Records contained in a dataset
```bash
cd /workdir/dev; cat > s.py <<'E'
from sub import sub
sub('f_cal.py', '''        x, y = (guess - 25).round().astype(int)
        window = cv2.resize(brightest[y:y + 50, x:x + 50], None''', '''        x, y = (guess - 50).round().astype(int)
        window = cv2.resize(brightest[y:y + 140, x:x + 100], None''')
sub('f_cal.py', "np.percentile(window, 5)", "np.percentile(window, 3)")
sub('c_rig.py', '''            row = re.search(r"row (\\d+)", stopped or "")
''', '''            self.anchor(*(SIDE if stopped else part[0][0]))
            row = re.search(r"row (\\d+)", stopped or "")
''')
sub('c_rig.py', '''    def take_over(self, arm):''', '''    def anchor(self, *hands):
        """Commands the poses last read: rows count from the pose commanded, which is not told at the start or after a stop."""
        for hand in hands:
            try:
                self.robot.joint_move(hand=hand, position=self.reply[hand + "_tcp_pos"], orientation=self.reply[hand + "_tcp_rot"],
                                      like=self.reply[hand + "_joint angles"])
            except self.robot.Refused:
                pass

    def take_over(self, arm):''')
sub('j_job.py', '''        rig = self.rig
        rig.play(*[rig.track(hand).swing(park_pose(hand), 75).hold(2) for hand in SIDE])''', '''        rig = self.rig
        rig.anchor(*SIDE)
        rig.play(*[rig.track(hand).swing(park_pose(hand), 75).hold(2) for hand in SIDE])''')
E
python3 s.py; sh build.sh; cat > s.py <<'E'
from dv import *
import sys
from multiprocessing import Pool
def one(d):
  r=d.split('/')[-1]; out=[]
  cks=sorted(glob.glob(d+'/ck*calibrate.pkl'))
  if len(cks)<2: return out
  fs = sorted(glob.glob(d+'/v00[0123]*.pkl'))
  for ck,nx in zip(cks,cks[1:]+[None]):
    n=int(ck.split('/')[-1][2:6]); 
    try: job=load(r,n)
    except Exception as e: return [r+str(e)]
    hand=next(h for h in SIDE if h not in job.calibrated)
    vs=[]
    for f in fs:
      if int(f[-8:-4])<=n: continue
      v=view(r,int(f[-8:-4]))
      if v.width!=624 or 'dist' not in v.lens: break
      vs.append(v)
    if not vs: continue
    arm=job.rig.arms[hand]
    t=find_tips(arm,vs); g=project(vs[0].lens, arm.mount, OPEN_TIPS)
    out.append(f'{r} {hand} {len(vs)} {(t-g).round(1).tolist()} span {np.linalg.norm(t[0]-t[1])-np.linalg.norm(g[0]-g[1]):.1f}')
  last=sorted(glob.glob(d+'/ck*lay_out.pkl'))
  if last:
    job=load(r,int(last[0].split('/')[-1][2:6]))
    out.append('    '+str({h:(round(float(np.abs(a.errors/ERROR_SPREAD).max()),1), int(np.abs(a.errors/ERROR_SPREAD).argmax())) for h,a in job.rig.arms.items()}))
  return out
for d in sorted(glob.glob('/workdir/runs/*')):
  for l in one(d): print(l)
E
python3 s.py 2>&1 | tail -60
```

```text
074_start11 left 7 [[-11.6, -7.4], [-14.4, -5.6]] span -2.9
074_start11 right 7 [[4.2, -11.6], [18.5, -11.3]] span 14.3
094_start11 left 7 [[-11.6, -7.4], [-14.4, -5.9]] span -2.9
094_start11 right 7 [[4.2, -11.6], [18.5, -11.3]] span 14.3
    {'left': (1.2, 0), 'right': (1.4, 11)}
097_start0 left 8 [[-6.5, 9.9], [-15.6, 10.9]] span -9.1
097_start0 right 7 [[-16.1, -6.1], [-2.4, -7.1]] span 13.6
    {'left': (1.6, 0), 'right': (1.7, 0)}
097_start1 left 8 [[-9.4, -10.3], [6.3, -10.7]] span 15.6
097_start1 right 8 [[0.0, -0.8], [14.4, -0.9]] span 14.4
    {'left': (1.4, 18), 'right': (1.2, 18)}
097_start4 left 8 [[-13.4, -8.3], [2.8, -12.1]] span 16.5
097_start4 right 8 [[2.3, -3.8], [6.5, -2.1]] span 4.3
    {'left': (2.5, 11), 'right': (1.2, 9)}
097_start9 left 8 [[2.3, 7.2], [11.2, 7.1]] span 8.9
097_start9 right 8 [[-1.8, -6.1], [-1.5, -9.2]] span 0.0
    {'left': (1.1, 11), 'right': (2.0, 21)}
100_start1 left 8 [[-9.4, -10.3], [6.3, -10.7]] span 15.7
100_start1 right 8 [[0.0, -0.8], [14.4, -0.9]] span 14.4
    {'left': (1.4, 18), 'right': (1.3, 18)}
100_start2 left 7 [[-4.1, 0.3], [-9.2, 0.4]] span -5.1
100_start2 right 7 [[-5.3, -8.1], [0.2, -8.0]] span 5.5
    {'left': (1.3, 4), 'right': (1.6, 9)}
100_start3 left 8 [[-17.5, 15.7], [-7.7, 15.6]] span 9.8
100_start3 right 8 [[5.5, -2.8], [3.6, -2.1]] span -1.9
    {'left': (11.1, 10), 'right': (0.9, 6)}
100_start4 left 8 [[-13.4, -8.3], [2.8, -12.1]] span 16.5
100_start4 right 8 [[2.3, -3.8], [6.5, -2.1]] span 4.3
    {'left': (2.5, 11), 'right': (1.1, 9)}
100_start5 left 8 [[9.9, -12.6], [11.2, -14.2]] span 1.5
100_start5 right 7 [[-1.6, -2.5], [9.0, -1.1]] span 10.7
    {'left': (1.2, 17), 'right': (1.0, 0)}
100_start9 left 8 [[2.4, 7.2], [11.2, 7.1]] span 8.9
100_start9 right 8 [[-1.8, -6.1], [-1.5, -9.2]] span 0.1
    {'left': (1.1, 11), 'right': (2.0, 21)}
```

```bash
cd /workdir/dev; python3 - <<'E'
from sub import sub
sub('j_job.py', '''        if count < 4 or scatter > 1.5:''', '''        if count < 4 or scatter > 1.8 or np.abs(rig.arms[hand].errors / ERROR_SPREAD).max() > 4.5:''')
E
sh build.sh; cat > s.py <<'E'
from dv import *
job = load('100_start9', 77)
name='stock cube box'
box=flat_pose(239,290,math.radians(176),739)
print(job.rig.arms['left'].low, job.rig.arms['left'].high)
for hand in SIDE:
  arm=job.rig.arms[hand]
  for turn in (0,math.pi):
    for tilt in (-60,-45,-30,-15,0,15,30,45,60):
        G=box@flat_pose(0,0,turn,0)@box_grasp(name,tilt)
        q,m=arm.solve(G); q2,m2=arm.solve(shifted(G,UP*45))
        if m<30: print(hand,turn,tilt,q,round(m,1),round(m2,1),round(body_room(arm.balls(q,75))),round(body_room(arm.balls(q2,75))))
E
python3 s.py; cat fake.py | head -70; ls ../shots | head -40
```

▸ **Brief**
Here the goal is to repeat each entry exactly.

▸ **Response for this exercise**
```bash
cd /workdir/dev; cat > s.py <<'E'
from sub import sub
sub('f_cal.py', '''        x, y = (guess - 25).round().astype(int)
        window = cv2.resize(brightest[y:y + 50, x:x + 50], None''', '''        x, y = (guess - 50).round().astype(int)
        window = cv2.resize(brightest[y:y + 140, x:x + 100], None''')
sub('f_cal.py', "np.percentile(window, 5)", "np.percentile(window, 3)")
sub('c_rig.py', '''            row = re.search(r"row (\\d+)", stopped or "")
''', '''            self.anchor(*(SIDE if stopped else part[0][0]))
            row = re.search(r"row (\\d+)", stopped or "")
''')
sub('c_rig.py', '''    def take_over(self, arm):''', '''    def anchor(self, *hands):
        """Commands the poses last read: rows count from the pose commanded, which is not told at the start or after a stop."""
        for hand in hands:
            try:
                self.robot.joint_move(hand=hand, position=self.reply[hand + "_tcp_pos"], orientation=self.reply[hand + "_tcp_rot"],
                                      like=self.reply[hand + "_joint angles"])
            except self.robot.Refused:
                pass

    def take_over(self, arm):''')
sub('j_job.py', '''        rig = self.rig
        rig.play(*[rig.track(hand).swing(park_pose(hand), 75).hold(2) for hand in SIDE])''', '''        rig = self.rig
        rig.anchor(*SIDE)
        rig.play(*[rig.track(hand).swing(park_pose(hand), 75).hold(2) for hand in SIDE])''')
E
python3 s.py; sh build.sh; cat > s.py <<'E'
from dv import *
import sys
from multiprocessing import Pool
def one(d):
  r=d.split('/')[-1]; out=[]
  cks=sorted(glob.glob(d+'/ck*calibrate.pkl'))
  if len(cks)<2: return out
  fs = sorted(glob.glob(d+'/v00[0123]*.pkl'))
  for ck,nx in zip(cks,cks[1:]+[None]):
    n=int(ck.split('/')[-1][2:6]); 
    try: job=load(r,n)
    except Exception as e: return [r+str(e)]
    hand=next(h for h in SIDE if h not in job.calibrated)
    vs=[]
    for f in fs:
      if int(f[-8:-4])<=n: continue
      v=view(r,int(f[-8:-4]))
      if v.width!=624 or 'dist' not in v.lens: break
      vs.append(v)
    if not vs: continue
    arm=job.rig.arms[hand]
    t=find_tips(arm,vs); g=project(vs[0].lens, arm.mount, OPEN_TIPS)
    out.append(f'{r} {hand} {len(vs)} {(t-g).round(1).tolist()} span {np.linalg.norm(t[0]-t[1])-np.linalg.norm(g[0]-g[1]):.1f}')
  last=sorted(glob.glob(d+'/ck*lay_out.pkl'))
  if last:
    job=load(r,int(last[0].split('/')[-1][2:6]))
    out.append('    '+str({h:(round(float(np.abs(a.errors/ERROR_SPREAD).max()),1), int(np.abs(a.errors/ERROR_SPREAD).argmax())) for h,a in job.rig.arms.items()}))
  return out
for d in sorted(glob.glob('/workdir/runs/*')):
  for l in one(d): print(l)
E
python3 s.py 2>&1 | tail -60
```

```text
074_start11 left 7 [[-11.6, -7.4], [-14.4, -5.6]] span -2.9
074_start11 right 7 [[4.2, -11.6], [18.5, -11.3]] span 14.3
094_start11 left 7 [[-11.6, -7.4], [-14.4, -5.9]] span -2.9
094_start11 right 7 [[4.2, -11.6], [18.5, -11.3]] span 14.3
    {'left': (1.2, 0), 'right': (1.4, 11)}
097_start0 left 8 [[-6.5, 9.9], [-15.6, 10.9]] span -9.1
097_start0 right 7 [[-16.1, -6.1], [-2.4, -7.1]] span 13.6
    {'left': (1.6, 0), 'right': (1.7, 0)}
097_start1 left 8 [[-9.4, -10.3], [6.3, -10.7]] span 15.6
097_start1 right 8 [[0.0, -0.8], [14.4, -0.9]] span 14.4
    {'left': (1.4, 18), 'right': (1.2, 18)}
097_start4 left 8 [[-13.4, -8.3], [2.8, -12.1]] span 16.5
097_start4 right 8 [[2.3, -3.8], [6.5, -2.1]] span 4.3
    {'left': (2.5, 11), 'right': (1.2, 9)}
097_start9 left 8 [[2.3, 7.2], [11.2, 7.1]] span 8.9
097_start9 right 8 [[-1.8, -6.1], [-1.5, -9.2]] span 0.0
    {'left': (1.1, 11), 'right': (2.0, 21)}
100_start1 left 8 [[-9.4, -10.3], [6.3, -10.7]] span 15.7
100_start1 right 8 [[0.0, -0.8], [14.4, -0.9]] span 14.4
    {'left': (1.4, 18), 'right': (1.3, 18)}
100_start2 left 7 [[-4.1, 0.3], [-9.2, 0.4]] span -5.1
100_start2 right 7 [[-5.3, -8.1], [0.2, -8.0]] span 5.5
    {'left': (1.3, 4), 'right': (1.6, 9)}
100_start3 left 8 [[-17.5, 15.7], [-7.7, 15.6]] span 9.8
100_start3 right 8 [[5.5, -2.8], [3.6, -2.1]] span -1.9
    {'left': (11.1, 10), 'right': (0.9, 6)}
100_start4 left 8 [[-13.4, -8.3], [2.8, -12.1]] span 16.5
100_start4 right 8 [[2.3, -3.8], [6.5, -2.1]] span 4.3
    {'left': (2.5, 11), 'right': (1.1, 9)}
100_start5 left 8 [[9.9, -12.6], [11.2, -14.2]] span 1.5
100_start5 right 7 [[-1.6, -2.5], [9.0, -1.1]] span 10.7
    {'left': (1.2, 17), 'right': (1.0, 0)}
100_start9 left 8 [[2.4, 7.2], [11.2, 7.1]] span 8.9
100_start9 right 8 [[-1.8, -6.1], [-1.5, -9.2]] span 0.1
    {'left': (1.1, 11), 'right': (2.0, 21)}
```

```bash
cd /workdir/dev; python3 - <<'E'
from sub import sub
sub('j_job.py', '''        if count < 4 or scatter > 1.5:''', '''        if count < 4 or scatter > 1.8 or np.abs(rig.arms[hand].errors / ERROR_SPREAD).max() > 4.5:''')
E
sh build.sh; cat > s.py <<'E'
from dv import *
job = load('100_start9', 77)
name='stock cube box'
box=flat_pose(239,290,math.radians(176),739)
print(job.rig.arms['left'].low, job.rig.arms['left'].high)
for hand in SIDE:
  arm=job.rig.arms[hand]
  for turn in (0,math.pi):
    for tilt in (-60,-45,-30,-15,0,15,30,45,60):
        G=box@flat_pose(0,0,turn,0)@box_grasp(name,tilt)
        q,m=arm.solve(G); q2,m2=arm.solve(shifted(G,UP*45))
        if m<30: print(hand,turn,tilt,q,round(m,1),round(m2,1),round(body_room(arm.balls(q,75))),round(body_room(arm.balls(q2,75))))
E
python3 s.py; cat fake.py | head -70; ls ../shots | head -40
```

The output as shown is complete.